Friday, November 15, 2013

CRL&P Daily Reads: Nov. 15, 2013

Ten homeless people file civil rights lawsuit to keep city from evicting them from a local landfill.

NYC's stop-and-frisk policy results in conviction in just 3 percent of cases.*

Disabled man sues city under ADA for right to keep his service dog--a pit bull.

California judge rejects challenge to local ordinance banning the use of 'sign waver' advertisements.

Pennsylvania judge rejects request to block challenge to the state law banning recognition of same-sex marriages; Hawaii judge upholds state's new same-sex marriage law; and, transgender woman's employment discrimination case is tossed.

Victims call for legislation criminalizing revenge porn.

Jimmy Carter says the U.S. should abolish the death penalty.

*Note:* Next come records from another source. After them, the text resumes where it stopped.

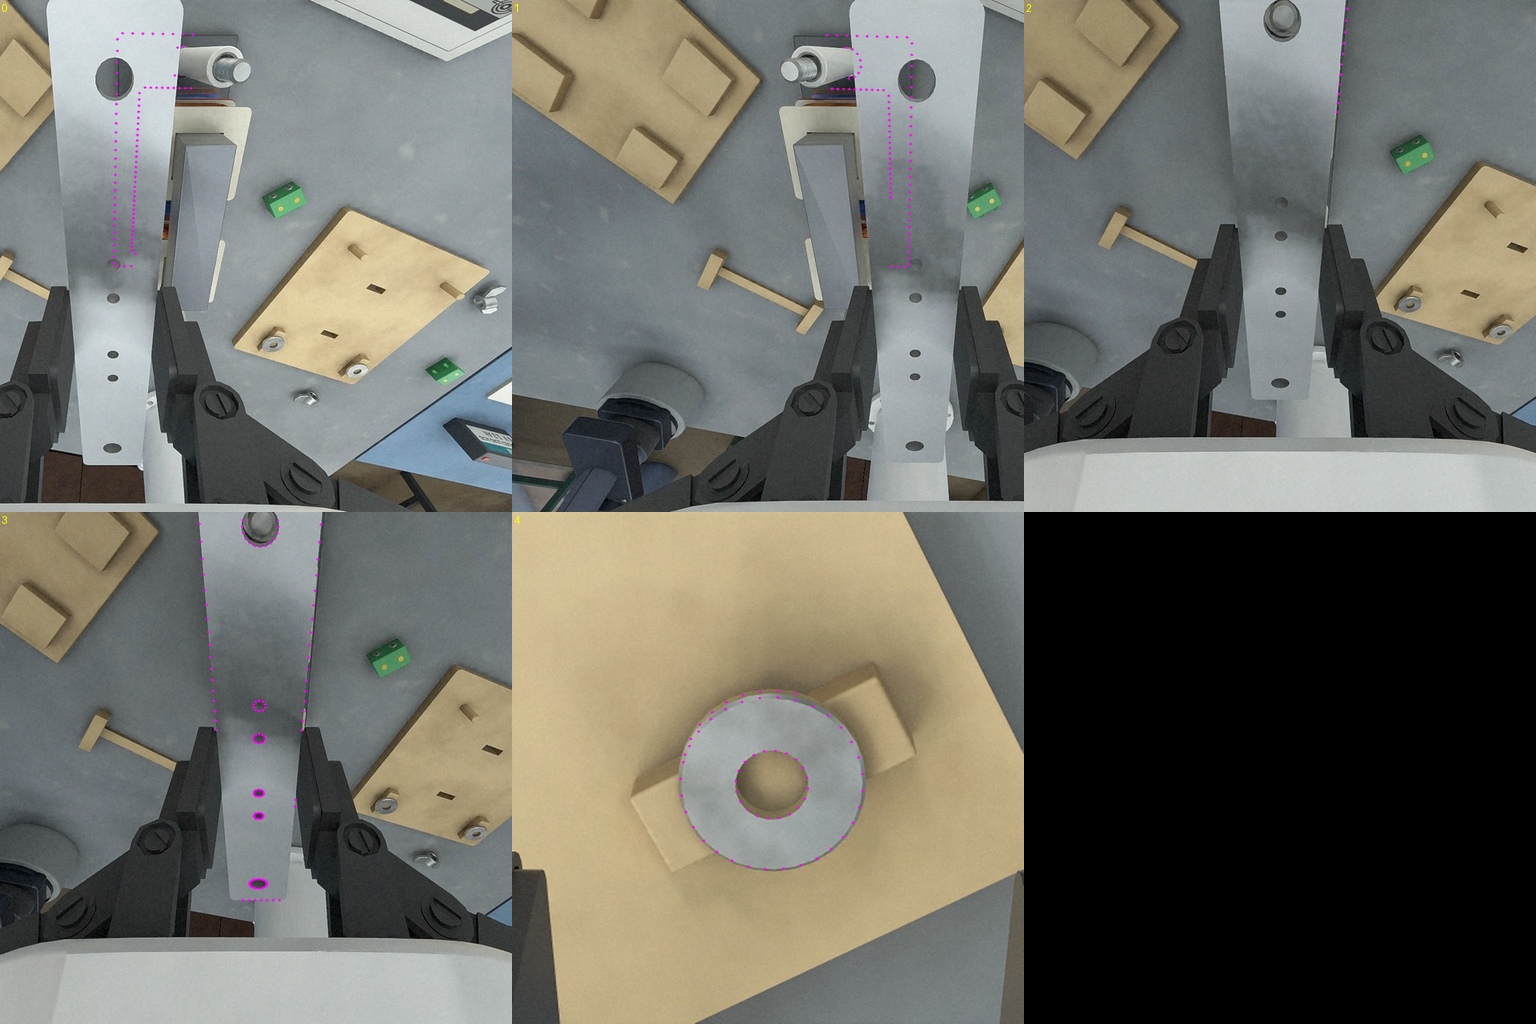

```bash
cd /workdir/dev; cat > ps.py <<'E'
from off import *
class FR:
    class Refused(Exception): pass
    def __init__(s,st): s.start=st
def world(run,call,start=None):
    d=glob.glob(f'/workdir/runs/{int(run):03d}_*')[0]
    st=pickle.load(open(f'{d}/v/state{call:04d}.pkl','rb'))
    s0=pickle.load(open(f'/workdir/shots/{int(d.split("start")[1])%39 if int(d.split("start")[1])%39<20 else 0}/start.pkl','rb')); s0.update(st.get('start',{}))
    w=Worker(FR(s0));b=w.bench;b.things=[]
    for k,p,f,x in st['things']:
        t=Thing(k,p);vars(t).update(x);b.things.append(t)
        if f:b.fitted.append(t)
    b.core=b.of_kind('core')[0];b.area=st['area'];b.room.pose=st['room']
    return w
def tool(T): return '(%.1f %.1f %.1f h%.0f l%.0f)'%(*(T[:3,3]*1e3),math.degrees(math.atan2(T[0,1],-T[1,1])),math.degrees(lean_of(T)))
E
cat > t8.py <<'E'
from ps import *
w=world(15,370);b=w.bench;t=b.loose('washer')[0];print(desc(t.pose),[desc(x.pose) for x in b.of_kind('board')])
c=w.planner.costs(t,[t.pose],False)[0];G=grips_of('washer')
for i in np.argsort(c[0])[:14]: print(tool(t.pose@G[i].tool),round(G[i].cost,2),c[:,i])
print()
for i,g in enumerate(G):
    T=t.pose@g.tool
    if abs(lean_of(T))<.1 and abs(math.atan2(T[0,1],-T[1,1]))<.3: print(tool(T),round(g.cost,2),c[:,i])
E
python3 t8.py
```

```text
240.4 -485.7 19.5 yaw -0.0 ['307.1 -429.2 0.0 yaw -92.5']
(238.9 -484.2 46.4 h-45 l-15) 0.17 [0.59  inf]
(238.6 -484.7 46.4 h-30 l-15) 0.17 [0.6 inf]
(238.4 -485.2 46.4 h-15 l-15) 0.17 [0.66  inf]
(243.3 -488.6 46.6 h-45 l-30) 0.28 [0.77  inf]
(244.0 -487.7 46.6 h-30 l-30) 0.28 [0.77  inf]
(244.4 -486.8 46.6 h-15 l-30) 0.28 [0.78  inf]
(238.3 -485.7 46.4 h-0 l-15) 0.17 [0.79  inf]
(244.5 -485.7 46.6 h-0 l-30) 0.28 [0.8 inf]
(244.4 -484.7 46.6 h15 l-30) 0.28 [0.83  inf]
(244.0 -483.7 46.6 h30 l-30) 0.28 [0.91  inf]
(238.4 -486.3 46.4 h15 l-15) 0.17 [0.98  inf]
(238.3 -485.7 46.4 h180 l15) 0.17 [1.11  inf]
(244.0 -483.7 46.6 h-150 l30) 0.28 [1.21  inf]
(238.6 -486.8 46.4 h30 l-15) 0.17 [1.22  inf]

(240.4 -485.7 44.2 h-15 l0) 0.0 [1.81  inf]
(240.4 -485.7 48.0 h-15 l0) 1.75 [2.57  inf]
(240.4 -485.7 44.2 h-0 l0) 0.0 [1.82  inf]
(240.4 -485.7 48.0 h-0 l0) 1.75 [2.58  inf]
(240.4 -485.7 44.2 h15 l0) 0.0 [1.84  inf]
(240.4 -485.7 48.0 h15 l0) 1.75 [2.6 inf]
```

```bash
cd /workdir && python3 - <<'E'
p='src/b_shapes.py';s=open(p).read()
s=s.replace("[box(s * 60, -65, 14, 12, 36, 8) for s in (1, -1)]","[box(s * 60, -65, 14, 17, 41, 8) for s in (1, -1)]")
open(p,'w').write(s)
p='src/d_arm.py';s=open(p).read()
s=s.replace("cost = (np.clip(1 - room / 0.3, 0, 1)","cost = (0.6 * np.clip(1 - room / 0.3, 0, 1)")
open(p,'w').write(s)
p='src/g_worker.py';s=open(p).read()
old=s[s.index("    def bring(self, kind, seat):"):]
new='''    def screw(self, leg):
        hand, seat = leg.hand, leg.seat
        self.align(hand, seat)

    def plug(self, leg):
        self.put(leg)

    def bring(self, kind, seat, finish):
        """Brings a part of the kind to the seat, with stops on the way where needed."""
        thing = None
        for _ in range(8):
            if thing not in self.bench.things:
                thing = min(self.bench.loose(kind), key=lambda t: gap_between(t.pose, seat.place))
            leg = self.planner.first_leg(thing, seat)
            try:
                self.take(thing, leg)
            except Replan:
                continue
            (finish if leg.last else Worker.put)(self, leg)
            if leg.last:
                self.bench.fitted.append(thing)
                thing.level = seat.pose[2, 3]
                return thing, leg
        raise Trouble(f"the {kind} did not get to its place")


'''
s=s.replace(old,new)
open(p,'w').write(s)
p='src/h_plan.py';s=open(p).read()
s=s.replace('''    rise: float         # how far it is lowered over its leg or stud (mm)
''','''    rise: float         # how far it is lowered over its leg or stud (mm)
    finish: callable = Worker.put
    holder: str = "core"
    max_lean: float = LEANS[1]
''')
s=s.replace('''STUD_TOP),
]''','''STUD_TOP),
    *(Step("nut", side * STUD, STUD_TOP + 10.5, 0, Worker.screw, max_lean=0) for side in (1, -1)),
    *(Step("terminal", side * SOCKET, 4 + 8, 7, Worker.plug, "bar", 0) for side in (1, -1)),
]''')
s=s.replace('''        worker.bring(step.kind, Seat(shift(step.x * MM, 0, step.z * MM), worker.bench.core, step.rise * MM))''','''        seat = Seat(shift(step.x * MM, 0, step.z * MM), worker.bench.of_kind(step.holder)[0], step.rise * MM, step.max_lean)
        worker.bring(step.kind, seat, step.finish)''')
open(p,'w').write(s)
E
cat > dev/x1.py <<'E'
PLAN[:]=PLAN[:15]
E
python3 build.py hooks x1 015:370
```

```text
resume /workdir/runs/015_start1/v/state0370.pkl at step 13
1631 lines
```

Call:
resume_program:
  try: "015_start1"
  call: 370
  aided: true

* Correction: A helpful reader observed that the second link above was incorrect. It previously stated that New York City's stop-and-frisk policy leads to sentences of 30 days or more in just 1.5 percent of the cases, but the rate is actually much lower than that. In fact, the AG's report states on page 3:

Less than one in seventeen SQF arrests, or 0.3% of stops, resulted in sentences of more than 30 days of imprisonment.

 

https://lawprofessors.typepad.com/civil_rights/2013/11/crlp-daily-reads-nov-15-2013.html

14th Amendment, Civil Rights Litigation, Equal Protection Clause, First Amendment, Freedom of Speech, Revenge Porn, Same-sex marriage | Permalink

Comments

Your line about the AG's stop and frisk report overstates the number of people receiving jail terms of 30 days or more. It's actually only .3% of those stopped. (see p3 of the report, here: http://www.ag.ny.gov/pdfs/OAG_REPORT_ON_SQF_PRACTICES_NOV_2013.pdf).

The linked NY Magazine article says that 1.5 percent of those *convicted* - who themselves made up only a small fraction of those stopped -- received jail terms of more than 30 days. According to the report, about 6% of those stopped were arrested (report at p 1); just over half of those arrested were convicted (report at p1); 48.7% of those convicted received incarceratory sentences; and of those only about 23% received more than 30 days (report at pp 10-11). That adds up to .3% of those stopped receiving sentences of 30+ days, or 5.7% of those arrested (report at p. 12).

(If my math is right, that also means nymag understated the number of 30+ day sentences following convictions, which I think is about 11%, not 1.5%)


Posted by: heh | Nov 15, 2013 11:03:53 AM

sorry - fixed link here: http://www.ag.ny.gov/pdfs/OAG_REPORT_ON_SQF_PRACTICES_NOV_2013.pdf

Posted by: heh | Nov 15, 2013 11:04:30 AM

Thank you for bringing this to my attention. I will correct this ASAP.